Still, I cannot conclude without giving us something to read, so here is The No Tree – courtesy of Poem Hunter.com.

“The No-TreeDermot.Healy

“Sometimes the moon
gets caught in the high branches
of the No-tree,
and you have to shake                   
and shake the No-tree
to set it free.
Even this may never be enough”.

© Natalie Wood (04 July 2014)

Wednesday 2 July 2014

They Were Here But Yesterday

Three sets of parents are in mourning following the abduction and murder of Israeli Jewish students, Naftali Fraenkel, Gilad Shaar and Eyal Yifrach.

So it should have been no surprise that a poem by one of the country’s most revered writers was included among the conventional funeral prayers during yesterday’s eulogies and funerals.   Three.Mothers

After all, Israel’s first Prime Minister, David Ben Gurion had called Natan Alterman ‘the conscience of the people’ and his poem, The Third Mother positively screamed to be somehow included on this most tragic of occasions.

 Natan.AltermanAlterman (1910-1970) was born in Warsaw and moved to Tel Aviv in 1935 where he attended the Herzl Gymnasia (high school).

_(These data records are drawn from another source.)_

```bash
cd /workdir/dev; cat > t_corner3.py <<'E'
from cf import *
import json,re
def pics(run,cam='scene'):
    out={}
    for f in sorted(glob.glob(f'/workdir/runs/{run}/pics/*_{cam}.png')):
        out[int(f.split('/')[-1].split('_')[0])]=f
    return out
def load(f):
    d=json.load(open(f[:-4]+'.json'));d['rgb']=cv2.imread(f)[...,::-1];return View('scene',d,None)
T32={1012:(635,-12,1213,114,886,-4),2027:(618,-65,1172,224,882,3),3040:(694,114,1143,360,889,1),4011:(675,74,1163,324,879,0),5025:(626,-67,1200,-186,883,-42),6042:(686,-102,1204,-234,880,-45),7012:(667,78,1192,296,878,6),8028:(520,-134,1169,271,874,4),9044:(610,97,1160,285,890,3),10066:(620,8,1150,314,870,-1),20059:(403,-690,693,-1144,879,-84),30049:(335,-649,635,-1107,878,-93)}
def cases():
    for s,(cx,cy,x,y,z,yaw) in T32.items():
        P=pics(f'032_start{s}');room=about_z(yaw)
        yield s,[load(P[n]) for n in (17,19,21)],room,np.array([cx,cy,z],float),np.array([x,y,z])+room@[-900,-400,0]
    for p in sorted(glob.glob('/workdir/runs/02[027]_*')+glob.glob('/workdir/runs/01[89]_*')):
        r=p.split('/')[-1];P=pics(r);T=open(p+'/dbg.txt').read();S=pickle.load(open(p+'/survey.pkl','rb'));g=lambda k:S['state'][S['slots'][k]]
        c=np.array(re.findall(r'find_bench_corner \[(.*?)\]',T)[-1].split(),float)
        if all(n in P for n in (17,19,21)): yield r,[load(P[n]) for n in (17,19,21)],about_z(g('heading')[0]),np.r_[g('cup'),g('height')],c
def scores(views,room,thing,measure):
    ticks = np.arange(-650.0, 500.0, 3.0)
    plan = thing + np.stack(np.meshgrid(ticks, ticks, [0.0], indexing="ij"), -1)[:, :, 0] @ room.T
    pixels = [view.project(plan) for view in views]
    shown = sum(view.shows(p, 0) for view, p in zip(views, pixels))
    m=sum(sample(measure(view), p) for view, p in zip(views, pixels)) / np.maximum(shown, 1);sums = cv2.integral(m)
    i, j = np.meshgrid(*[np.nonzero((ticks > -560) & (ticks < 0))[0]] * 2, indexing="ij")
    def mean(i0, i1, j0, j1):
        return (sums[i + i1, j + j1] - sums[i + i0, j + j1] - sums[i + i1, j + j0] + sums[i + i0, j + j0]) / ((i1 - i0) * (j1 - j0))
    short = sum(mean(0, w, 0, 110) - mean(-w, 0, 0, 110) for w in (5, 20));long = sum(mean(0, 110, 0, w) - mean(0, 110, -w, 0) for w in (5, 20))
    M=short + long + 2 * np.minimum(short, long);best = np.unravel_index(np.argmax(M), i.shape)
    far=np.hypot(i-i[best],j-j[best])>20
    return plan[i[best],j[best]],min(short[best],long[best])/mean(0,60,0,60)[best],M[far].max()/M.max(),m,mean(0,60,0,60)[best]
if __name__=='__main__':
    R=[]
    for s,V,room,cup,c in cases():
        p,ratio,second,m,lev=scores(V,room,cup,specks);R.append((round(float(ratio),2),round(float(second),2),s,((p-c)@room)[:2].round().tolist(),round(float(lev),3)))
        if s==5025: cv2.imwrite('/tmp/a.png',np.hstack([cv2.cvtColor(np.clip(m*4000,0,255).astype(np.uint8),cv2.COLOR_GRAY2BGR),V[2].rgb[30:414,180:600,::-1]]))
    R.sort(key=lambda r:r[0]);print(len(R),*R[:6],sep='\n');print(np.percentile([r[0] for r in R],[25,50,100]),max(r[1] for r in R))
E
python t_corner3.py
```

He studied agronomy in France but when he returned to Palestine he concentrated on his writing.


Although Alterman is known best as a lyricist, he also wrote plays, short sketches, children’s books, newspaper columns and made prize-winning translations of Shakespeare, Moliere and Racine into Hebrew. He received the Israel Prize for his contribution to Israeli literature in 1968.

“The Third Mother
”Mothers are singing. Mothers are singing.
A fist of thunder bangs down. Strong silence.
Red-bearded lamps are marching
in the empty streets in rows.

“Autumn mortally ill, weary,
inconsolable autumn,
rain without beginning or end.
No candle in the window, now light in the world,
three mothers sing.

“I hear one of them say:
’He was here but yesterday.
I shall kiss his every fingernail and finger.
I see a tall ship in a calm bay,
and my son from the topmast hanging’.

“And the second one says:
’My son is tall and quiet.
I am sewing a holiday shirt for my dear.
He's walking in the fields. He will soon be here.
And he holds in his heart a lead bullet’.

“And the third mother says with her wandering eyes:
’No one was dearer or kinder...
Who shall weep when he comes if I cannot see?
I do not know where to find him’.

“And she bathes her eyelashes with weeping.
Perhaps he is only resting. Perhaps
in foreign places he measures
the paths of Your world, O God,
(Like a wandering monk) with kisses’”.